Вторая посетительница магазина, которую пока никто не трогал, не пыталась броситься прочь от этой бандитской компании — стояла на месте и молчала, как маленький истукан. Первая же заплакала и начала снимать комбинезон, подгоняемая пинками. Под комбинезоном оказались обычный теплый свитер и тренировочные штаны с большой дыркой на колене. Эта дырка и спасла малышку. Когда обкурившиеся девицы увидели ее штаны, они начали ржать, подталкивая одна другую:

— Ты хоть бы дырку свою зашила.

— Слышь, девочка, а не заштопать ли тебе свою дырочку?

Та, что стояла поодаль, вдруг потянула сестру за рукав, и обе медленно, как бы пробуя, что из этого получится, попятились. Наркоманки продолжали ржать, хлопая себя по ляжкам. Где-то вдалеке послышался вой сирены; белобрысый вожак насторожился. Двое в металлических заклепках уже волокли откуда-то ящики со спиртным. Его перегрузили в сумку, и вся банда не торопясь отправилась дальше.

Из окон им вослед летели запоздалые и не очень громкие проклятия.

Зареванные девчонки, подобрав респираторы и комбинезон, побежали в глубину дворов. Генрих, запомнивший, откуда волокли спиртное, пошел в ту сторону. Там оказался только что вскрытый, забранный металлическими решетками ларек с вырванными замками. В ларьке уже хозяйничала какая-то фрау, она косо посмотрела на Генриха, но ничего ему не сказала. Мальчик снял респиратор и начал торопливо есть, срывая обертки с шоколадок и печенья, открыл бутылку сладкой воды; потом стал складывать шоколад за пазуху.

Вечером он почувствовал себя плохо. Очень плохо.

Его мама так и не вернулась.

По всему Сиднею бушевали пожары, над городом стлался черный удушливый дым.
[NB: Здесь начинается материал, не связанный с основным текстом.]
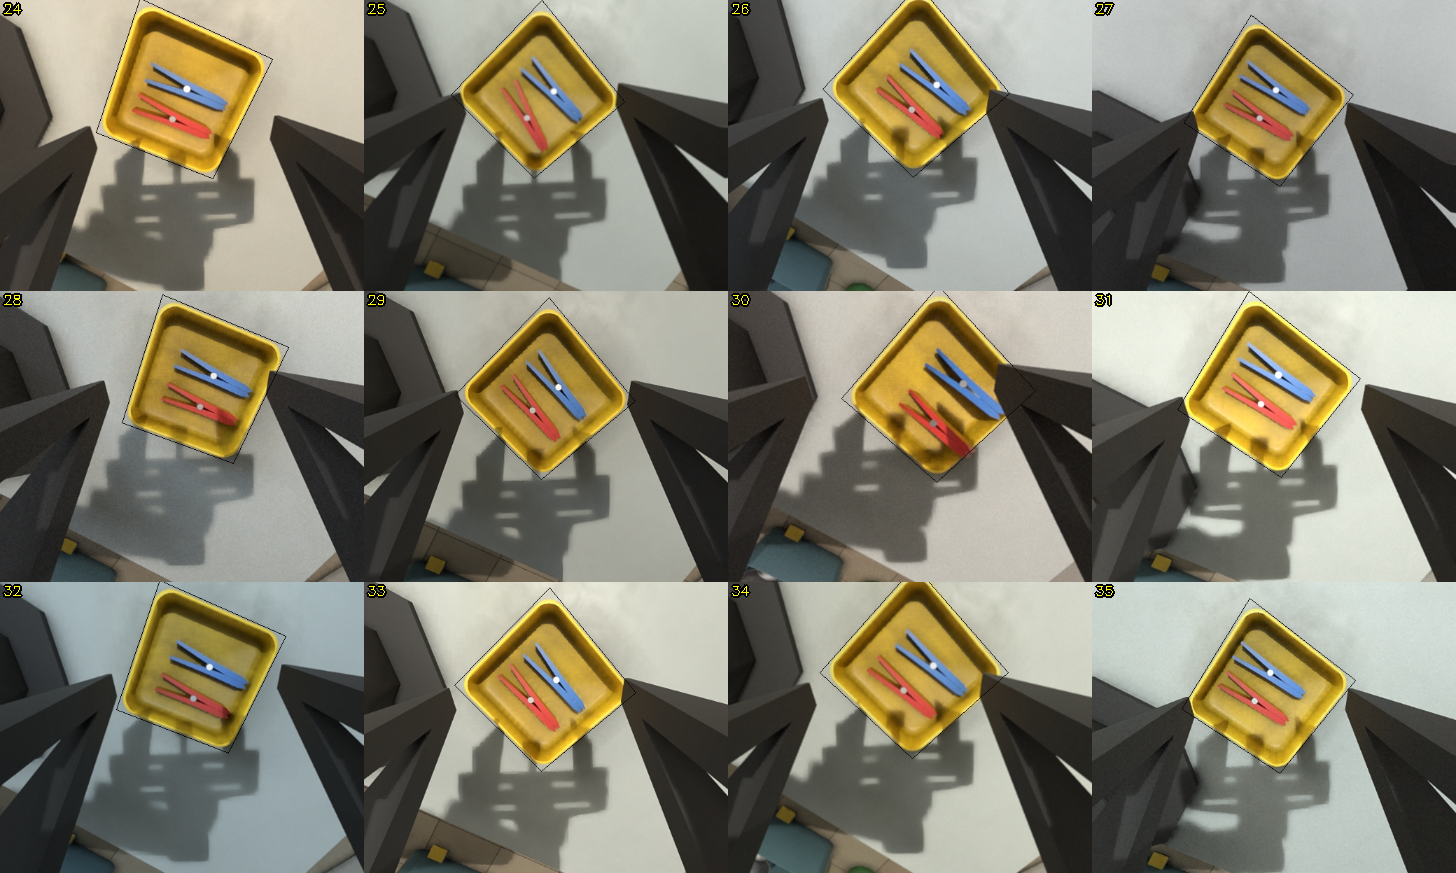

Никто не боролся с огнем, люди, что еще имели силы передвигаться, постепенно отступали к океану, и прекрасное здание оперы, белеющее у самой воды, оказалось захлестнуто толпой, как во время небывалого аншлага. С моста, который местные остряки прозвали «вешалкой для одежды», на длинной веревке свисало тело самоубийцы, и за целый день никто не удосужился убрать труп или хотя бы сбросить его в океан.